We stopped by the apple store to see the new iPhone 5, which was probably the highlight of Shaun's day, knowing he could come home & brag about it to our roommate. I'm not going to lie, I was thoroughly impressed with the new look, but I'd be content owning any phone right now so I'm not sure I'd be the best judge when it came down to it. Hopefully if we can get some work soon, we'll be able to get on Nacho's plan by the end of next month & maybe even get ourselves iPhones! THAT would be a total blessing, but I'm not getting my hopes up yet :)

After the apple store, we browsed through a few clothing stores, reminding each other what we like & what we find completely ridiculous. We looked at pea coats & ties & scarves & hats & I even managed to convince Shaun to come into the maternity store with me to look at jeans. Unfortunately, everything at the mall is out of our price range, but it's always fun to fantasize about owning nice things. Especially when we're selling ours to Plato's Closet but can't even afford the clothes there! Either way, Shaun kept saying that when we start getting money in again, he'll take me shopping. He's too good to me... I wish he knew that just having him is enough for me.

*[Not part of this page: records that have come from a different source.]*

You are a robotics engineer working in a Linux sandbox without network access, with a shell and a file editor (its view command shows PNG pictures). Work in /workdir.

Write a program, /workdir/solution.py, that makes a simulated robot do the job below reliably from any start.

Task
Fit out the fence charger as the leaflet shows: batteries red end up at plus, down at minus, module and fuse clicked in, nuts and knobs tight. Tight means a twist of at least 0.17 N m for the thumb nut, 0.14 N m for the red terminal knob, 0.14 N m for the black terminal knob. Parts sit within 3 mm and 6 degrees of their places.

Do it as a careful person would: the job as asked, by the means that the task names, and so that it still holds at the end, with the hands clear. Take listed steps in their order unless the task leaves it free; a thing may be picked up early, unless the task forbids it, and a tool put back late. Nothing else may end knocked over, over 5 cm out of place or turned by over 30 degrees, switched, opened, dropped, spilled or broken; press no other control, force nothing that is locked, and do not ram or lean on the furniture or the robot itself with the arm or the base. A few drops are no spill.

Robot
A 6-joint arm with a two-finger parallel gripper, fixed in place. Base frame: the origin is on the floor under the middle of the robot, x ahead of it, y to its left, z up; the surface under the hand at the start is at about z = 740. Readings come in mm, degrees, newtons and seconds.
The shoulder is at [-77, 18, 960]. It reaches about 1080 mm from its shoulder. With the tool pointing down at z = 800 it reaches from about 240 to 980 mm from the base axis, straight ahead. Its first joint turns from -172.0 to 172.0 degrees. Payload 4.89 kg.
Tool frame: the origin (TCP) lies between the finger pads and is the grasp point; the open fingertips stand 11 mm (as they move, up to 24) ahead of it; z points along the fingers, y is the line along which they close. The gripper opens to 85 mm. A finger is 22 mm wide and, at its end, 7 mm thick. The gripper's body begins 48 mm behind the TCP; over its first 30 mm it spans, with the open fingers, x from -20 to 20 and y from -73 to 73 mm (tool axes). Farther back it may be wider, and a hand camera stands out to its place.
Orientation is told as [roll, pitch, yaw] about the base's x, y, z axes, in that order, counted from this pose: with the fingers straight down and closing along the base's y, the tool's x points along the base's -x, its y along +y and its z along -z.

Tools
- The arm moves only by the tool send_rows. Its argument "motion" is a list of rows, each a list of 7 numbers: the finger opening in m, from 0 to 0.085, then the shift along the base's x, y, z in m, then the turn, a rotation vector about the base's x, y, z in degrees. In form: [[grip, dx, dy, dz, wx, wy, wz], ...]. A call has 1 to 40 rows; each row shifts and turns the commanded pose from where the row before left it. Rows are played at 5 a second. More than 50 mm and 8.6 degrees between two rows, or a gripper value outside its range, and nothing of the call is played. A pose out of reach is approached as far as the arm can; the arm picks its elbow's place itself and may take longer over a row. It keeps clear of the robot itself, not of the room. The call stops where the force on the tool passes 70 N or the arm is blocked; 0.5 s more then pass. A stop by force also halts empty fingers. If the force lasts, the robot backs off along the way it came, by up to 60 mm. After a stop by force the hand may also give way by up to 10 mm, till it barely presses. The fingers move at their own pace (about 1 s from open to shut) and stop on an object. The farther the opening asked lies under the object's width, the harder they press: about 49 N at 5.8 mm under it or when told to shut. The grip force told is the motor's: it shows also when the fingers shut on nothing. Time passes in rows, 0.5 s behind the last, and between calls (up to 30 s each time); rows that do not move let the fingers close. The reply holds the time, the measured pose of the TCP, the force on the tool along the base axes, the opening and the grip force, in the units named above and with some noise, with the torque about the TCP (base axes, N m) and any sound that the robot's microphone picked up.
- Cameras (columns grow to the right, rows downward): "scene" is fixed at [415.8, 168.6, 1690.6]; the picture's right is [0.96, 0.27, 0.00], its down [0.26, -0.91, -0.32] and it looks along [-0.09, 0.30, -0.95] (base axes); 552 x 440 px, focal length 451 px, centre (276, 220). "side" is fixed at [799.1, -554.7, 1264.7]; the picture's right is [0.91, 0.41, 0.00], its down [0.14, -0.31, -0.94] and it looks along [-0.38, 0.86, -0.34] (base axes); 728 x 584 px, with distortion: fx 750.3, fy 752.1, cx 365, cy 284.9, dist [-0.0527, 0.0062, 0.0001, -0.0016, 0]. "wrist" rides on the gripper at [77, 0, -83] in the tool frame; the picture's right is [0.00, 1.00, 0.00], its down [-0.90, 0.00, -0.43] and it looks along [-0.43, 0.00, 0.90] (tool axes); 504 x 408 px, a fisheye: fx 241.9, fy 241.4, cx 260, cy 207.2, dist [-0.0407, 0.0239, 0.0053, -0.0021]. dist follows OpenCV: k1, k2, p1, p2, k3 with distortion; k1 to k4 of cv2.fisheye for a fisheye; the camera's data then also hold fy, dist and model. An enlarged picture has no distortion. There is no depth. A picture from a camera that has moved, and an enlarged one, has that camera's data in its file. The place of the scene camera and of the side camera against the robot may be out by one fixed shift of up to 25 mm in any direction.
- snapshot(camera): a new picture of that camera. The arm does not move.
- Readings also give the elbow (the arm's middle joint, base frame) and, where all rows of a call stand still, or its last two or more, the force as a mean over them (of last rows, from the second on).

We talked about the future a lot. Especially about Ivy & our wedding. We talked about the engagement photos, & moving with Chantell & Nacho once the lease ends. It was a little overwhelming to be honest, but it was nice to feel like we could finally talk about it without anyone else's input. When we finally got in the door last night, I think we were both a lot happier, much more willing to communicate clearly, & a little more at peace with our surroundings & each other. It was a breath of fresh air, & falling asleep together after weeks of insomnia keeping him awake all night was just what we needed.

I can honestly say I haven't woken up this content in a while, but I'm ready to face whatever curveballs life has waiting for me. I know that I won't have to deal with them alone, & I know that even though things are tough right now, everything will turn out for the best in the long run. Ivy's going to be coming back to a good, safe home & loving parents. She has a plethora of people to help guide her & protect her as she grows up, & she's always going to have her Mum & Dad to provide for her & be her best friend as well as somebody she can rely on & respect. I've never been this mentally prepped before, but now I know that even though I'll make mistakes & I won't be a perfect parent, I'll be the best damn parent I can possibly be, & that'll be more than enough for my baby girl.